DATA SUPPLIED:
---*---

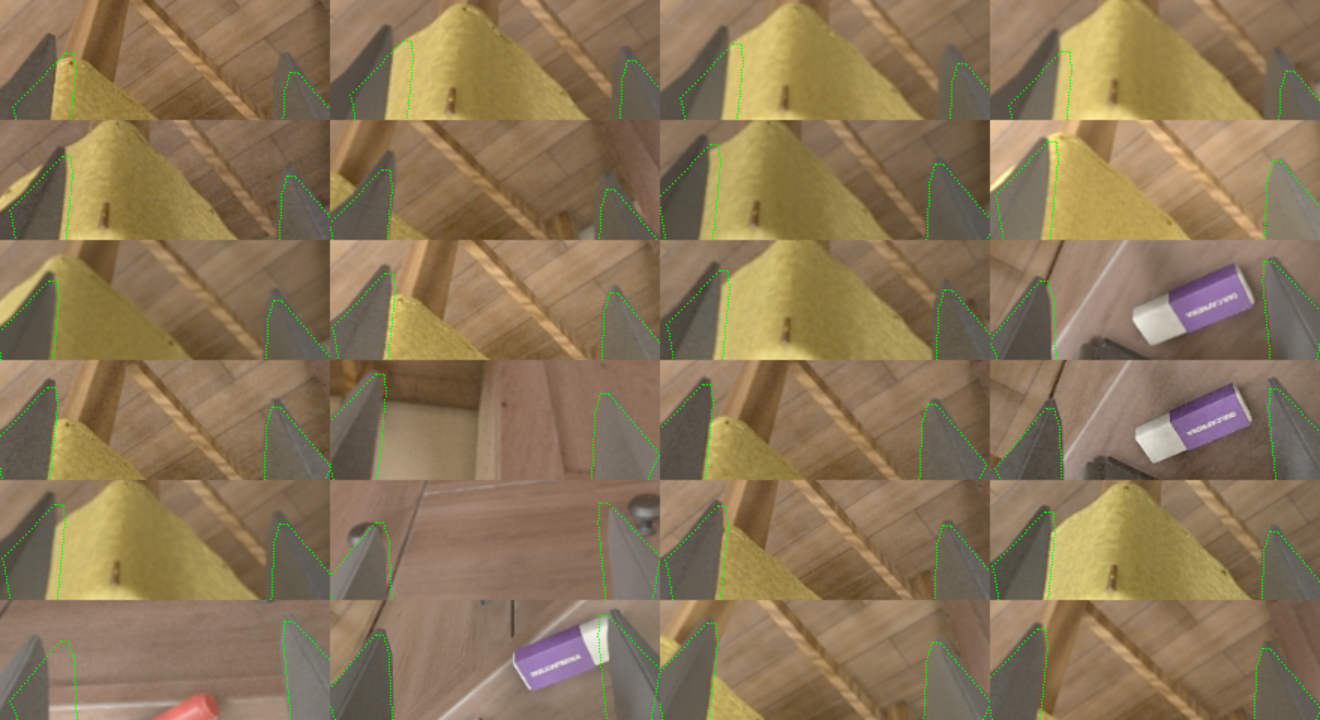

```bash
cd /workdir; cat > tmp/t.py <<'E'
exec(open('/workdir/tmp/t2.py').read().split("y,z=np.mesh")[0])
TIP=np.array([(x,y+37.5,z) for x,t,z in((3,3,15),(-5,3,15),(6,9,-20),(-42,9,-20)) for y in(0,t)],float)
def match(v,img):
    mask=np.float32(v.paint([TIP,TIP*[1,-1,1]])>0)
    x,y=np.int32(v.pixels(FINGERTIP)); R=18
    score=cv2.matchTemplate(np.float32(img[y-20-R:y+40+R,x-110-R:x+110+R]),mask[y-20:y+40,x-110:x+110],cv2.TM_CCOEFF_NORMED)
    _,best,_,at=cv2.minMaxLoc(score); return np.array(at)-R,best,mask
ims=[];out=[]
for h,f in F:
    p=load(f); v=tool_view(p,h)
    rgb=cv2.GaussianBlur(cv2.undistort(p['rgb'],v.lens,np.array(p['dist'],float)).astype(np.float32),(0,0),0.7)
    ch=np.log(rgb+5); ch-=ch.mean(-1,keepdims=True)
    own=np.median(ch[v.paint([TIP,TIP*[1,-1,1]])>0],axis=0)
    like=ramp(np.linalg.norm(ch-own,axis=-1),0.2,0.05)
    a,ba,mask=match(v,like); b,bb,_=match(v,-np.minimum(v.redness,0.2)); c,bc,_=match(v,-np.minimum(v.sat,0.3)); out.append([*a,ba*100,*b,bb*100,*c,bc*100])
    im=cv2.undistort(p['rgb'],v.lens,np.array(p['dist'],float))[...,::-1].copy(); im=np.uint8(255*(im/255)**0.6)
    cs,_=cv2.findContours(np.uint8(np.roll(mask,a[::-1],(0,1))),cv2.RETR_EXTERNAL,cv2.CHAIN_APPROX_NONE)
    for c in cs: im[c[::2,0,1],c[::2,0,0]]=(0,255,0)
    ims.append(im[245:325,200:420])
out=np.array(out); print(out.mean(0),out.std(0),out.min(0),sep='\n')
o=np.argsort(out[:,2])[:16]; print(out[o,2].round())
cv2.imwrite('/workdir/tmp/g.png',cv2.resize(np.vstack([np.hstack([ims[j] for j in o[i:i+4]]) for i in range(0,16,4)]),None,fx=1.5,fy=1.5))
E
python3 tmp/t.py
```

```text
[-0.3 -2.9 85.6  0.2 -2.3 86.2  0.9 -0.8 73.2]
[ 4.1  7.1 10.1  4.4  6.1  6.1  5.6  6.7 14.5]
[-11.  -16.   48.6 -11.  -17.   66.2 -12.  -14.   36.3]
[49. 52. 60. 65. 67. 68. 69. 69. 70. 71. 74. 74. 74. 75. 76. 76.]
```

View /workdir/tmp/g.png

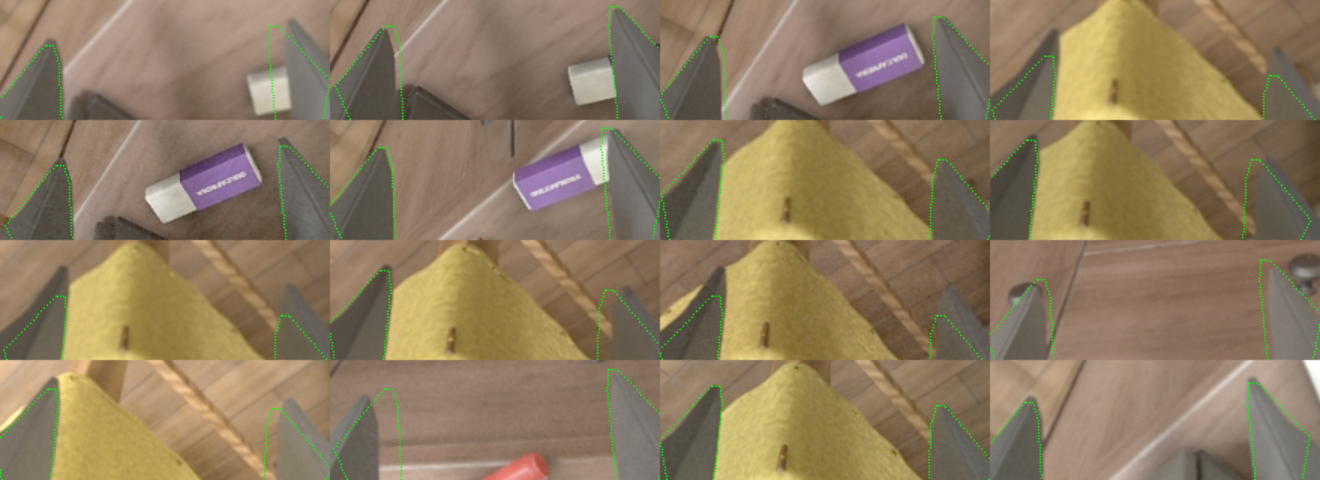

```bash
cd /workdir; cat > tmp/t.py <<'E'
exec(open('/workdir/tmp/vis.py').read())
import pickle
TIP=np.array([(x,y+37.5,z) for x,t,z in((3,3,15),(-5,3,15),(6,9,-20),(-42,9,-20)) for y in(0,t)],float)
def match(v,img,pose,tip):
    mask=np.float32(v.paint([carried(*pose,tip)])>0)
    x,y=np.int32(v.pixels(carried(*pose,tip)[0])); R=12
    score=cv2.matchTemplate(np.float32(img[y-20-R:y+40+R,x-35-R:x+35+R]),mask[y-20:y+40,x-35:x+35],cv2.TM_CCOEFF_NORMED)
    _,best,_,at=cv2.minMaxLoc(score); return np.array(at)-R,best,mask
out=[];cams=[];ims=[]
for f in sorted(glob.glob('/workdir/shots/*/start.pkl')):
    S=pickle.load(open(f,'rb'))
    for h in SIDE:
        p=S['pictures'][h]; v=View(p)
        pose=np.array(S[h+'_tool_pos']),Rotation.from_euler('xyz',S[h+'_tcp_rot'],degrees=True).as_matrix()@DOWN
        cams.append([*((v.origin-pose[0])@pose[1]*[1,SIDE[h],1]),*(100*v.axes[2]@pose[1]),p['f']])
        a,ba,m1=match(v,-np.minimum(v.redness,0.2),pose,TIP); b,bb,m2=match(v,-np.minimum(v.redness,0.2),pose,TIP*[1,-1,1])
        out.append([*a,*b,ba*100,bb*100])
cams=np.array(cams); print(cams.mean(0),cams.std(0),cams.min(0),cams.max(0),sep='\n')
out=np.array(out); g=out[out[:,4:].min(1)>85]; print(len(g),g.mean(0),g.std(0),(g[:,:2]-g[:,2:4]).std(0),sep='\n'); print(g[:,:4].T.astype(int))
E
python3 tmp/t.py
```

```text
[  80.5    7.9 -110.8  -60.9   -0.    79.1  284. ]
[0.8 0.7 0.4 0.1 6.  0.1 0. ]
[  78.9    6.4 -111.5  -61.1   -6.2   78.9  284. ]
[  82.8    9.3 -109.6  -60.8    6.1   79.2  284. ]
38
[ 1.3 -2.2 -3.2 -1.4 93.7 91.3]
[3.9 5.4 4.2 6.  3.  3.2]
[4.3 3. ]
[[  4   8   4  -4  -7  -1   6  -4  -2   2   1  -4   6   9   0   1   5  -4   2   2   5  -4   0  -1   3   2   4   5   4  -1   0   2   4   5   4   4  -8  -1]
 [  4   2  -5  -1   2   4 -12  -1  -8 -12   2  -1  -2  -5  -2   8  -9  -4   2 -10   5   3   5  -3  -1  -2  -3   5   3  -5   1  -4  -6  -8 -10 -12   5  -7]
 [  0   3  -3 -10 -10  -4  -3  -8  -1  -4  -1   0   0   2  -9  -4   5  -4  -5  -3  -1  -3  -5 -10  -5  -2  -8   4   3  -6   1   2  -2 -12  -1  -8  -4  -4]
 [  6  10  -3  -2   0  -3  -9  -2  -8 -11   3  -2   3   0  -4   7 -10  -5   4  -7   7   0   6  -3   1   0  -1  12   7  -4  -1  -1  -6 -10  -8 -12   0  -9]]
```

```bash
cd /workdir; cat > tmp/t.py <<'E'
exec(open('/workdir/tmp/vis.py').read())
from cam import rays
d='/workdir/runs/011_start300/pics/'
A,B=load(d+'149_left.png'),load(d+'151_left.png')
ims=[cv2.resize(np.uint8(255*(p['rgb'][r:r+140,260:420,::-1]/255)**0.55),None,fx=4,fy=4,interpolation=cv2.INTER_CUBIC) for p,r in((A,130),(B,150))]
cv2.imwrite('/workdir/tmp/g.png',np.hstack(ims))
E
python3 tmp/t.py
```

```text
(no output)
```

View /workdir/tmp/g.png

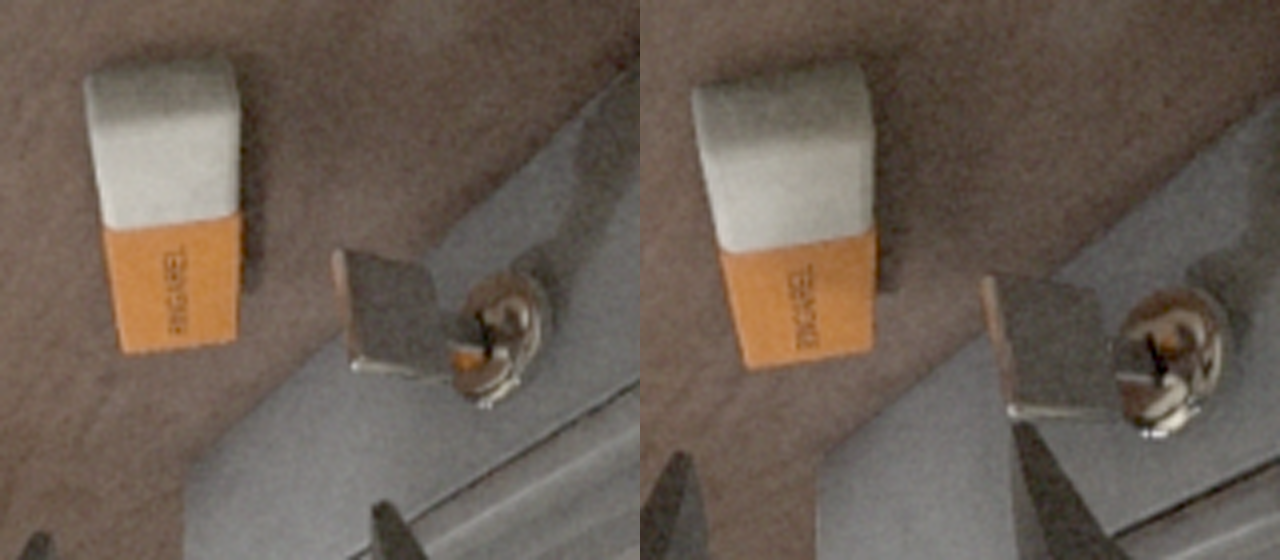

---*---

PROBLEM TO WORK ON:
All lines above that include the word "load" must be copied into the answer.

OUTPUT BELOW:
    p=load(f); v=tool_view(p,h)
    S=pickle.load(open(f,'rb'))
A,B=load(d+'149_left.png'),load(d+'151_left.png')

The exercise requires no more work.